= Professor A. Dońda =

1986 novella by Stanislaw Lem

Professor A. Dońda (From the Memoirs of Ijon Tichy) (Profesor A. Dońda (Ze wspomnień Ijona Tichego) is a satirical apocalyptic science fiction novelette by Polish writer Stanisław Lem. It was first published in a satirical magazine Szpilki in 1973 and later republished in several collections and anthologies.

It was translated into French (1977), German (1978, 1980), Portuguese (1987), English (2020), Spanish (2021), Russian (1988, 1993) and Ukrainian (2017).

==Plot==
The novel is a "story within a story". The "frame story" starts with the author (Ijon Tichy) complaining that he has to cut his memoir in clay tablets, the way Babylonians did. This unfortunate situation resulted from the world ignoring the warning of professor Dońda (whose sidekick was Ijon Tichy), who established that information has a kind of "critical mass", and when it is exceeded, similar to uranium, a destructive chain reaction may happen. Tichy then proceeds to tell the story of the professor.

The plot of ‘Dońda’ is set after an informational holocaust, a result of the transformation of information into mass by Dońda, which caused the disappearance of the contents of all computerised data banks. Although it caused enormous destruction in the much better computerised First World, it brought enormous relief to the Third World, which no longer had to be in hot pursuit of a vanishing target.
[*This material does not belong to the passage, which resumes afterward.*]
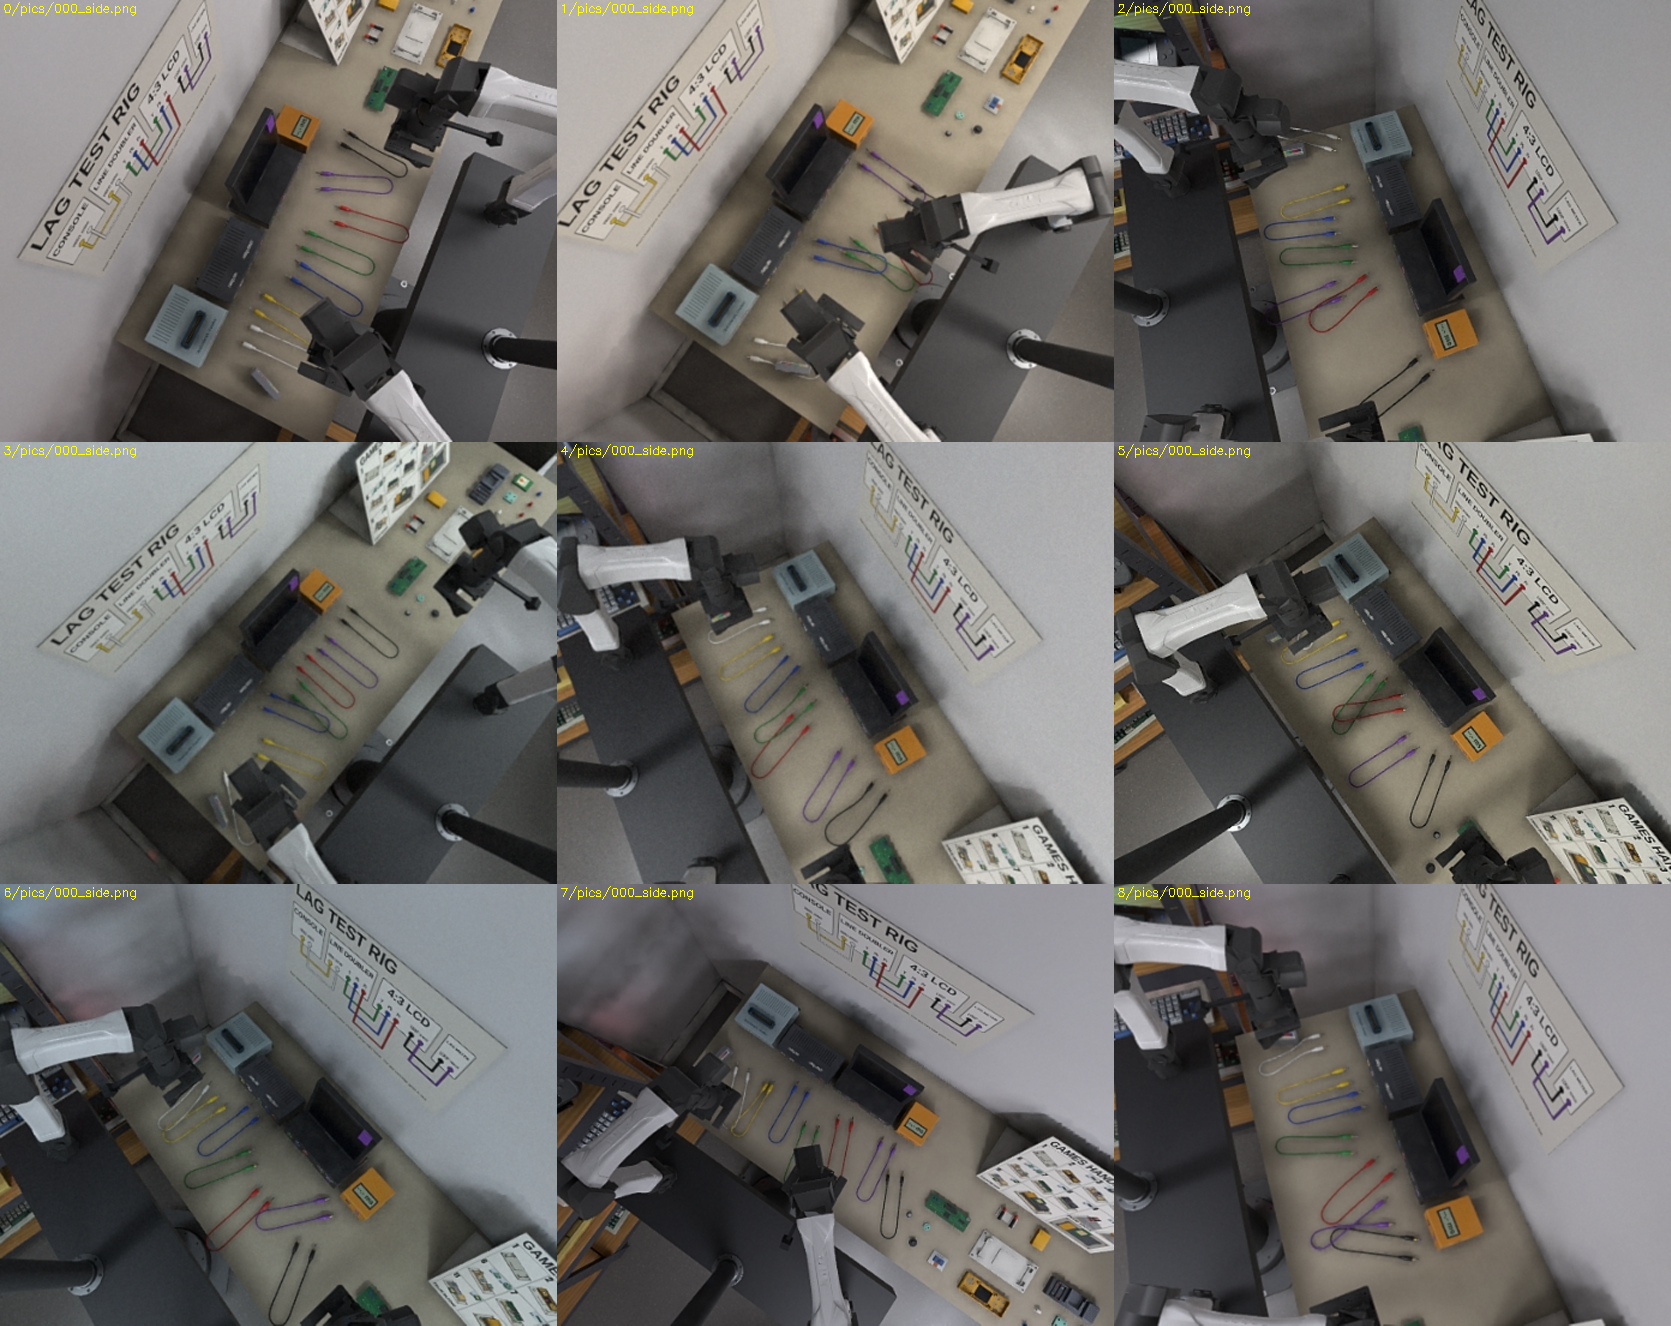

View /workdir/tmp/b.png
Not only did modern arms became unusable, but the global monetary system with the US dollar as the major world currency also collapsed, thus forcing humanity back to the paradise which it had lost when it became civilised.

Wojciech Orliński writes that professor Affidavid Dońda is one of the most sympathetic geniuses of Lem. His whole life, literally from his very conception including his first and last names, was a chain of errors and coincidences, which had eventually led to his discovery and the ignored prediction of the catastrophe. His exploits in the fictional African country of Gurunduwaju is an acute satirical allegory of Polish People's Republic of 1970s.

==Dońda's Law==
The doomsday conclusion was derived from the following "Dońda's Law":

"Whatever a small computer with a large program can do, a big computer with a small program can do the same; hence the logical conclusion is that an infinitely large program can work alone, i.e. without any computer".

Dońda further explains his reasoning: "Well, what does it mean that infinitely much information can work directly, without the help of any devices? This means that the enormity of information will manifest itself directly. I figured it out, but I didn't know the formula of equivalence [similar to the mass–energy equivalence ]. ... Simply, how much information weighs. So I had to devise this whole project. I had to. Now I know. The machine became 0.01 grams heavier: that is the weight of the information entered."

==Commentary==
Jerzy Jarzębski in his afterword to Dzienniki gwiazdowe writes that the story of professor Dońda is not only a "comedy of errors" but also an illustration of Lem's idea that the chance is a driving force of the change, expounded by Lem in his essay The Philosophy of Chance. In the words of Dońda, the whole evolution "is based on the error, because an error imprints onto an error, turns out to be an error, creates an error, so that chance [losowość in the original] turns into the Fate of the World [Los Świata]".

The catastrophic finale of the novel resembles that of another adventure of Ijon Tichy: Peace on Earth ends with a silent devastation of the whole Earth's technological infrastructure and information stored in it. Jerzy Jarzębski observes that it also resembles the finales of other Lem's novels: The Invincible, and Memoirs Found in a Bathtub.